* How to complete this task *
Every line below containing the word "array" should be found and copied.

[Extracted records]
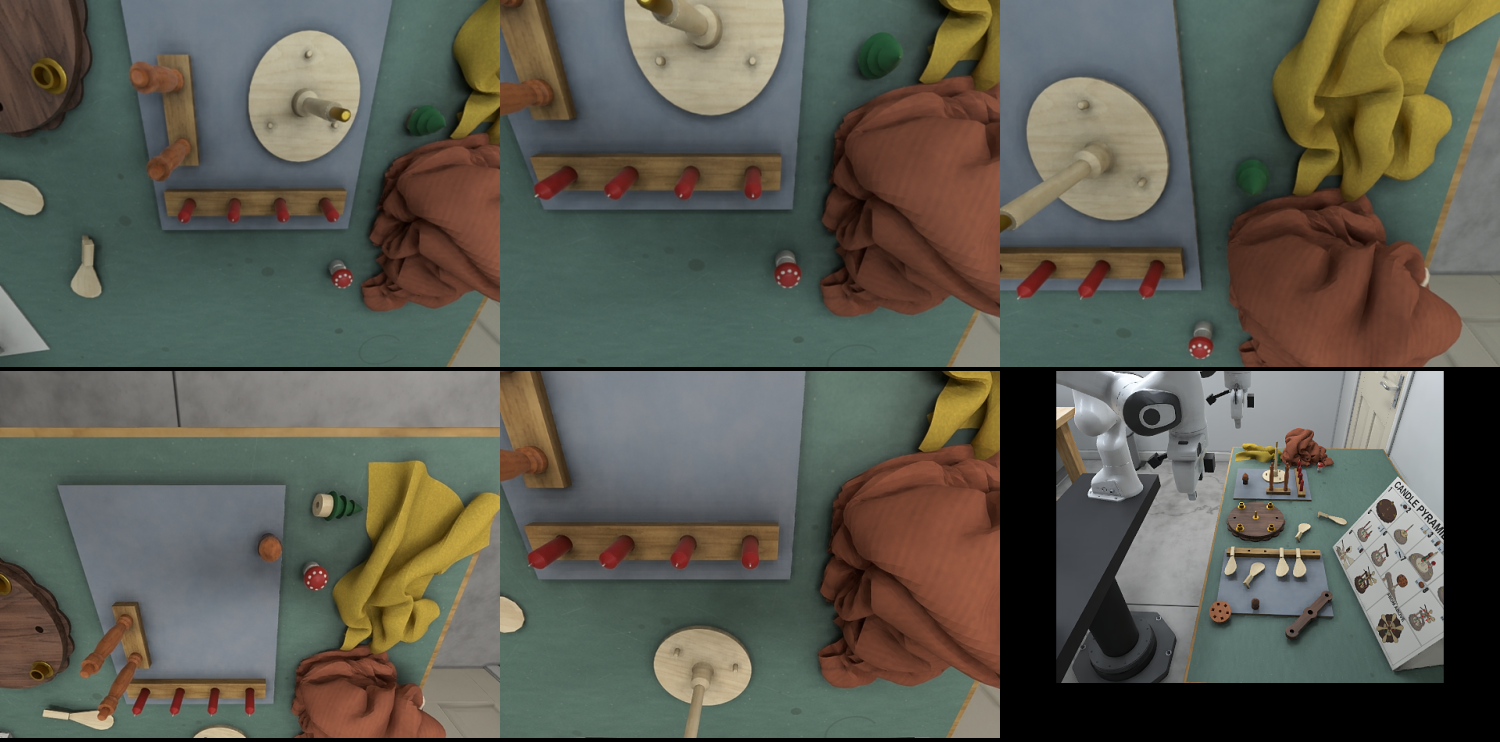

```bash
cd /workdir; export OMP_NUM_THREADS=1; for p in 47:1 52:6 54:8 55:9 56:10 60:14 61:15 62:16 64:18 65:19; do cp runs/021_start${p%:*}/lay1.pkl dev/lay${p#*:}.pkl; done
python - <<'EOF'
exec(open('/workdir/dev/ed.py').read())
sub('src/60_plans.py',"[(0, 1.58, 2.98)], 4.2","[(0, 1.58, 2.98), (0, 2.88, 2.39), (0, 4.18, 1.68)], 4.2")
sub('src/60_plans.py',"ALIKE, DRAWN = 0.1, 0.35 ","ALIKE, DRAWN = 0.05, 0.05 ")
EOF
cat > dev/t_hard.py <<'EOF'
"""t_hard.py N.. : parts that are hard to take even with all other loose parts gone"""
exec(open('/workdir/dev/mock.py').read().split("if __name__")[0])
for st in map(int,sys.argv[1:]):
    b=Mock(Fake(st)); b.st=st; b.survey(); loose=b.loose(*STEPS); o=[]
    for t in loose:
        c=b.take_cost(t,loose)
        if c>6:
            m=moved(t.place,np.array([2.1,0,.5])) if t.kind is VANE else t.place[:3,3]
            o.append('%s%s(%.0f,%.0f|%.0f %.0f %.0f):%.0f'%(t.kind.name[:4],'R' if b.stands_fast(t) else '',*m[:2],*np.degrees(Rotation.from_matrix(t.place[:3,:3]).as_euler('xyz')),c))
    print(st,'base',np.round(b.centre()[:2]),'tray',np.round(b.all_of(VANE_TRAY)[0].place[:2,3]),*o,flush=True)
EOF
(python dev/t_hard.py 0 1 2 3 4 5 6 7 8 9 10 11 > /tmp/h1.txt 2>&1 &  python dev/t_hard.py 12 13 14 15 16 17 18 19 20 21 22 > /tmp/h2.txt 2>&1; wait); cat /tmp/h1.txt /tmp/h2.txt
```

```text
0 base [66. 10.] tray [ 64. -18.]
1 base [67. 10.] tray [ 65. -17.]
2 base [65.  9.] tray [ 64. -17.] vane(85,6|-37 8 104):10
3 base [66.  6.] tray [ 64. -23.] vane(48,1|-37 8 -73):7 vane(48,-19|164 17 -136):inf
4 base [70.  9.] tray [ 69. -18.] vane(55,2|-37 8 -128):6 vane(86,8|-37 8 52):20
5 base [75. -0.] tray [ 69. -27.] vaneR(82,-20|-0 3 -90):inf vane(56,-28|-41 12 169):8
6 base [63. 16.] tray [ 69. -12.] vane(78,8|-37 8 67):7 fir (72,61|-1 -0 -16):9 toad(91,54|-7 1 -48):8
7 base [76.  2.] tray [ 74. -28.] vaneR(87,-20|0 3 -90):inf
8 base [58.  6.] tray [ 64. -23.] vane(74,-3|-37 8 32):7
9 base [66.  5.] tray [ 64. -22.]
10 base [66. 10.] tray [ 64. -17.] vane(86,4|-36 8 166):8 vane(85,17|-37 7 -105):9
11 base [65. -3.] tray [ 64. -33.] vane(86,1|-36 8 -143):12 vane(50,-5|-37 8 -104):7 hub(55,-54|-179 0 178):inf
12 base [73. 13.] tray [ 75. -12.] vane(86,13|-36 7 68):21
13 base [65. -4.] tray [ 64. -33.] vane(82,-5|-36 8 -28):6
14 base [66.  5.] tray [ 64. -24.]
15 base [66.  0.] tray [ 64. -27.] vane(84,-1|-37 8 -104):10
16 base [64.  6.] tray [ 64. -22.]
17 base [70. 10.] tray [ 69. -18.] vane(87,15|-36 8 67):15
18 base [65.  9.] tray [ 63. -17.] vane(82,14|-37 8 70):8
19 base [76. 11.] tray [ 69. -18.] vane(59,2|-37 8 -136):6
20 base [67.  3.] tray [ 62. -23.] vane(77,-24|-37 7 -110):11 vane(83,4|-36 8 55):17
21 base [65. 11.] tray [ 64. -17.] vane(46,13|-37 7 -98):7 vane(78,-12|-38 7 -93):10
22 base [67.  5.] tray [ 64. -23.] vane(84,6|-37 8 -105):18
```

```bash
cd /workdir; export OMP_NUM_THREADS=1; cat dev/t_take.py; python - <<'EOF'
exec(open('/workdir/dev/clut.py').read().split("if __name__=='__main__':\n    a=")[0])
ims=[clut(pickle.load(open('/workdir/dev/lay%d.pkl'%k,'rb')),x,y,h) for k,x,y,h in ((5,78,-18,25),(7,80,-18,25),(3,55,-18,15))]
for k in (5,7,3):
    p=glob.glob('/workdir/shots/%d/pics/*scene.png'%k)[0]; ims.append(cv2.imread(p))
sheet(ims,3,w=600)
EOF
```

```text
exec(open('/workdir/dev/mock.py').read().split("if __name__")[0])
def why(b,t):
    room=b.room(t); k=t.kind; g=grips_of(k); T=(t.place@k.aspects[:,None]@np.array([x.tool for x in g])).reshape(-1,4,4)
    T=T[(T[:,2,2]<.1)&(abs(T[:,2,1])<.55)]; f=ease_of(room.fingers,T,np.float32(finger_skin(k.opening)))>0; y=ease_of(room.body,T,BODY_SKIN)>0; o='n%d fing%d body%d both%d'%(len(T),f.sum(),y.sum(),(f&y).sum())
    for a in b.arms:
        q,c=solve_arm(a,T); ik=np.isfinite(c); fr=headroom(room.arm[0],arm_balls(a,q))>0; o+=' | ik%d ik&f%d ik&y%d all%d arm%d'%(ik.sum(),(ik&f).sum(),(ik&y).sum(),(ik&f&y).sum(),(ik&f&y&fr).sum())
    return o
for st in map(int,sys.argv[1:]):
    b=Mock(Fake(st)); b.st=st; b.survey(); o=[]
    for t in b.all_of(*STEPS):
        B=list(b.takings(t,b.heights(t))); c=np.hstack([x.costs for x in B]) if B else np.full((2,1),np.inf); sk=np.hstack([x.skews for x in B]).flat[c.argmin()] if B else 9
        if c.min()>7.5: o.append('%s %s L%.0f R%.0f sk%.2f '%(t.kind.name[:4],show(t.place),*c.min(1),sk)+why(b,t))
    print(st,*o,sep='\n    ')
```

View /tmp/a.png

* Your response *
            m=moved(t.place,np.array([2.1,0,.5])) if t.kind is VANE else t.place[:3,3]
    room=b.room(t); k=t.kind; g=grips_of(k); T=(t.place@k.aspects[:,None]@np.array([x.tool for x in g])).reshape(-1,4,4)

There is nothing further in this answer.